COP27 Reaches Breakthrough Agreement on New “Loss and Damage” Fund for Vulnerable Countries

COP27 Reaches Breakthrough Agreement on New “Loss and Damage” Fund for Vulnerable Countries

UN Climate Change News, 20 November 2022 – The United Nations Climate Change Conference COP27 closed today with a breakthrough agreement to provide “loss and damage” funding for vulnerable countries hit hard by climate disasters.

“This outcome moves us forward,” said Simon Stiell, UN Climate Change Executive Secretary. “We have determined a way forward on a decades-long conversation on funding for loss and damage – deliberating over how we address the impacts on communities whose lives and livelihoods have been ruined by the very worst impacts of climate change.”

Set against a difficult geopolitical backdrop, COP27 resulted in countries delivering a package of decisions that reaffirmed their commitment to limit global temperature rise to 1.5 degrees Celsius above pre-industrial levels. The package also strengthened action by countries to cut greenhouse gas emissions and adapt to the inevitable impacts of climate change, as well as boosting the support of finance, technology and capacity building needed by developing countries.

Creating a specific fund for loss and damage marked an important point of progress, with the issue added to the official agenda and adopted for the first time at COP27.

Governments took the ground-breaking decision to establish new funding arrangements, as well as a dedicated fund, to assist developing countries in responding to loss and damage. Governments also agreed to establish a ‘transitional committee’ to make recommendations on how to operationalize both the new funding arrangements and the fund at COP28 next year.
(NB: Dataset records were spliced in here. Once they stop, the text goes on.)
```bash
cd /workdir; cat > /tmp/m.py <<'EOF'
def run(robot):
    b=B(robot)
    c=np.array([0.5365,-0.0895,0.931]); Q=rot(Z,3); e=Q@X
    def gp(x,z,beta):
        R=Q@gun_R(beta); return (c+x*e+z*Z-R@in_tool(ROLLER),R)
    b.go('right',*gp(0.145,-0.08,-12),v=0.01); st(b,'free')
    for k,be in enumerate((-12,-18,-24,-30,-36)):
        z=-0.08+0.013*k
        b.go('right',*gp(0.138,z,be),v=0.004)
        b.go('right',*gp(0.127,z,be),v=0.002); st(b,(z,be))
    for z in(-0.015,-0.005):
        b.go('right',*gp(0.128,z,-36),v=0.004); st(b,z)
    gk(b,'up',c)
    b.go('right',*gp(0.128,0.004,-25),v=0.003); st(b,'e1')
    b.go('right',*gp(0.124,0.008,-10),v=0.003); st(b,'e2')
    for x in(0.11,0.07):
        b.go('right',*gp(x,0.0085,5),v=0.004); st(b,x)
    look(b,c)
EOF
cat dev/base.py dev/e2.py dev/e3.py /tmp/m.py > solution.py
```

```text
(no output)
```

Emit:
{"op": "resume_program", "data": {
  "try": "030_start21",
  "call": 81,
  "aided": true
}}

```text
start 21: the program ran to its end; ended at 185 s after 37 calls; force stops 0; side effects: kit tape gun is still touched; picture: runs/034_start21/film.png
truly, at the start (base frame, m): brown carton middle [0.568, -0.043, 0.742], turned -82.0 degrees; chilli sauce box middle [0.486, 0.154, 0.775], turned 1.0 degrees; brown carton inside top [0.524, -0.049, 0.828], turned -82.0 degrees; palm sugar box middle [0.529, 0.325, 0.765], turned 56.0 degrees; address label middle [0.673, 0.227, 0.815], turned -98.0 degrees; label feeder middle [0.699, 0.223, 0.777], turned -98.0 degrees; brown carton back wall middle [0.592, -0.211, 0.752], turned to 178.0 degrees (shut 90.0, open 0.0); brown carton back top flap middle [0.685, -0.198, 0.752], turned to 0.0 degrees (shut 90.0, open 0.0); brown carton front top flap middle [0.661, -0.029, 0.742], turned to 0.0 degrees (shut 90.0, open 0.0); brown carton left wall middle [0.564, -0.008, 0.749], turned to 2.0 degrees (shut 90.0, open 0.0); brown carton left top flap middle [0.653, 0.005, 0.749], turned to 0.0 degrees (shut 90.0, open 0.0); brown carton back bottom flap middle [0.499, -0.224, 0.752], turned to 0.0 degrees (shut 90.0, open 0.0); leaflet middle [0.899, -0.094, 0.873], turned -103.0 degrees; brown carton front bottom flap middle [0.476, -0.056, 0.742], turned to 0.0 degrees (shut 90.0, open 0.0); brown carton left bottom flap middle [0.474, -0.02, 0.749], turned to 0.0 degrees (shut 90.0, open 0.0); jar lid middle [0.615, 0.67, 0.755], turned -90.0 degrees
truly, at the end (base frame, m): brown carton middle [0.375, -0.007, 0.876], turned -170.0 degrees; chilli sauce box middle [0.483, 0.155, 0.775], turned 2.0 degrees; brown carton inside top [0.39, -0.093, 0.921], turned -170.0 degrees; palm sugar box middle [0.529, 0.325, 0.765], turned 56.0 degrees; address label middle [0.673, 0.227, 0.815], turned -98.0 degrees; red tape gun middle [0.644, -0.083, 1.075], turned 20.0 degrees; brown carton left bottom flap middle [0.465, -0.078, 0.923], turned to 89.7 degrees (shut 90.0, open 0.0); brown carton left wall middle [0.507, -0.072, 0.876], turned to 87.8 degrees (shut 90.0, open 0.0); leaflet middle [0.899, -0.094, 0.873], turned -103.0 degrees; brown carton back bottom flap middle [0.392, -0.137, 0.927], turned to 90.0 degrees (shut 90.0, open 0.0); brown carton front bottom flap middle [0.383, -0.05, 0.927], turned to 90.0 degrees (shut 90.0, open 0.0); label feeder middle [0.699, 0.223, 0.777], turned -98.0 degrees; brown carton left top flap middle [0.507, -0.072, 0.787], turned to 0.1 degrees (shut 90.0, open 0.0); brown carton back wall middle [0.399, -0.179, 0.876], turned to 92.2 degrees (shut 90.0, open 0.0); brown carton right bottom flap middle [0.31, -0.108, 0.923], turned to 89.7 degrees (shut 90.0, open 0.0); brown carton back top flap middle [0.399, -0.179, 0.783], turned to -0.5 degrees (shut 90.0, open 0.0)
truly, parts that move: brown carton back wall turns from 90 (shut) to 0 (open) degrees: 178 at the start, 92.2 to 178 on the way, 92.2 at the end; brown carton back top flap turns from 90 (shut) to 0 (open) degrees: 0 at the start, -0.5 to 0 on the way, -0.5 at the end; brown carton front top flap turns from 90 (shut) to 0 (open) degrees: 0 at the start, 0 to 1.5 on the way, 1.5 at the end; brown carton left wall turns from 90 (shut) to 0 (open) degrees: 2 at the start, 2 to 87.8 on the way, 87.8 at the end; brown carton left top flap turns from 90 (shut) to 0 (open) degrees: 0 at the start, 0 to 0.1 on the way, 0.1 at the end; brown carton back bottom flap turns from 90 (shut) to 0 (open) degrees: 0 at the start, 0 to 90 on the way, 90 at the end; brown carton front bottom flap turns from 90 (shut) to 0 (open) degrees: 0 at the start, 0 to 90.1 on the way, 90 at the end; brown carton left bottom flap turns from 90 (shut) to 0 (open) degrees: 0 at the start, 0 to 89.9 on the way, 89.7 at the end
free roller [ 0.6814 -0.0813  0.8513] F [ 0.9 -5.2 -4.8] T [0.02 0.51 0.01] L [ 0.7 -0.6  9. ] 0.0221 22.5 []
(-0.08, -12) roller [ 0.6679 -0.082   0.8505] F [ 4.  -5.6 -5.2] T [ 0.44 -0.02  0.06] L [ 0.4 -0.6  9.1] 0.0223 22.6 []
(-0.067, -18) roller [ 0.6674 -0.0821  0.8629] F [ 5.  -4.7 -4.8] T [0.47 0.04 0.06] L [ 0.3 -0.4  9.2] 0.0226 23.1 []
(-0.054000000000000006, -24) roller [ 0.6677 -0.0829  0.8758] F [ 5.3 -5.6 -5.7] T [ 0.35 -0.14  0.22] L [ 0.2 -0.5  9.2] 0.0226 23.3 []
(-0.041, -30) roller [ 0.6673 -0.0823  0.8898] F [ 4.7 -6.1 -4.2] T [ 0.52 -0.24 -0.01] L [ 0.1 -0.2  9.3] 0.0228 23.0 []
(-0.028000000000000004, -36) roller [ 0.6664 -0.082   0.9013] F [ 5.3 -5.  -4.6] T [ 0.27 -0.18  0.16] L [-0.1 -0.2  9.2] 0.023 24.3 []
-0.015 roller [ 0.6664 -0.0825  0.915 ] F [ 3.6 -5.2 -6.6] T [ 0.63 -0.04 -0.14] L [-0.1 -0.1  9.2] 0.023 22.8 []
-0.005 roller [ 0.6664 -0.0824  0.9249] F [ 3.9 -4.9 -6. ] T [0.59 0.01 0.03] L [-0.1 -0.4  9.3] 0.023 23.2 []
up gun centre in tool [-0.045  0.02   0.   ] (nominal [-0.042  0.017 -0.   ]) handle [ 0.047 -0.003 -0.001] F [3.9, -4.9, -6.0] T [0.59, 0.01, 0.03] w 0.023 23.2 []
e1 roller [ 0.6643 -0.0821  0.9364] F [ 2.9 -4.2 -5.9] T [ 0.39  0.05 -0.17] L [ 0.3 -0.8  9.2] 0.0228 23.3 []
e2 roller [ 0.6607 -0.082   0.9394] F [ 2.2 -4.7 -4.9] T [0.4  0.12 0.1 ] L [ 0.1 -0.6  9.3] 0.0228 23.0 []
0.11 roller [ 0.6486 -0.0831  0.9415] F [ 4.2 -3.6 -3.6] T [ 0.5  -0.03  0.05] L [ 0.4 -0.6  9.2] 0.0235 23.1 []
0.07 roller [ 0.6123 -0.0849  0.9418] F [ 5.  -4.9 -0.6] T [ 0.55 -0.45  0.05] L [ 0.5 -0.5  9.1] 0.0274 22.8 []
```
The first meeting of the transitional committee is expected to take place before the end of March 2023.

Parties also agreed on the institutional arrangements to operationalize the Santiago Network for Loss and Damage, to catalyze technical assistance to developing countries that are particularly vulnerable to the adverse effects of climate change.

COP27 saw significant progress on adaptation, with governments agreeing on the way to move forward on the Global Goal on Adaptation, which will conclude at COP28 and inform the first Global Stocktake, improving resilience amongst the most vulnerable. New pledges, totaling more than USD 230 million, were made to the Adaptation Fund at COP27. These pledges will help many more vulnerable communities adapt to climate change through concrete adaptation solutions.  COP27 President Sameh Shoukry announced the Sharm el-Sheikh Adaptation Agenda, enhancing resilience for people living in the most climate-vulnerable communities by 2030. UN Climate Change’s Standing Committee on Finance was requested to prepare a report on doubling adaptation finance for consideration at COP28 next year.

The cover decision, known as the Sharm el-Sheikh Implementation Plan, highlights that a global transformation to a low-carbon economy is expected to require investments of at least USD 4-6 trillion a year. Delivering such funding will require a swift and comprehensive transformation of the financial system and its structures and processes, engaging governments, central banks, commercial banks, institutional investors and other financial actors.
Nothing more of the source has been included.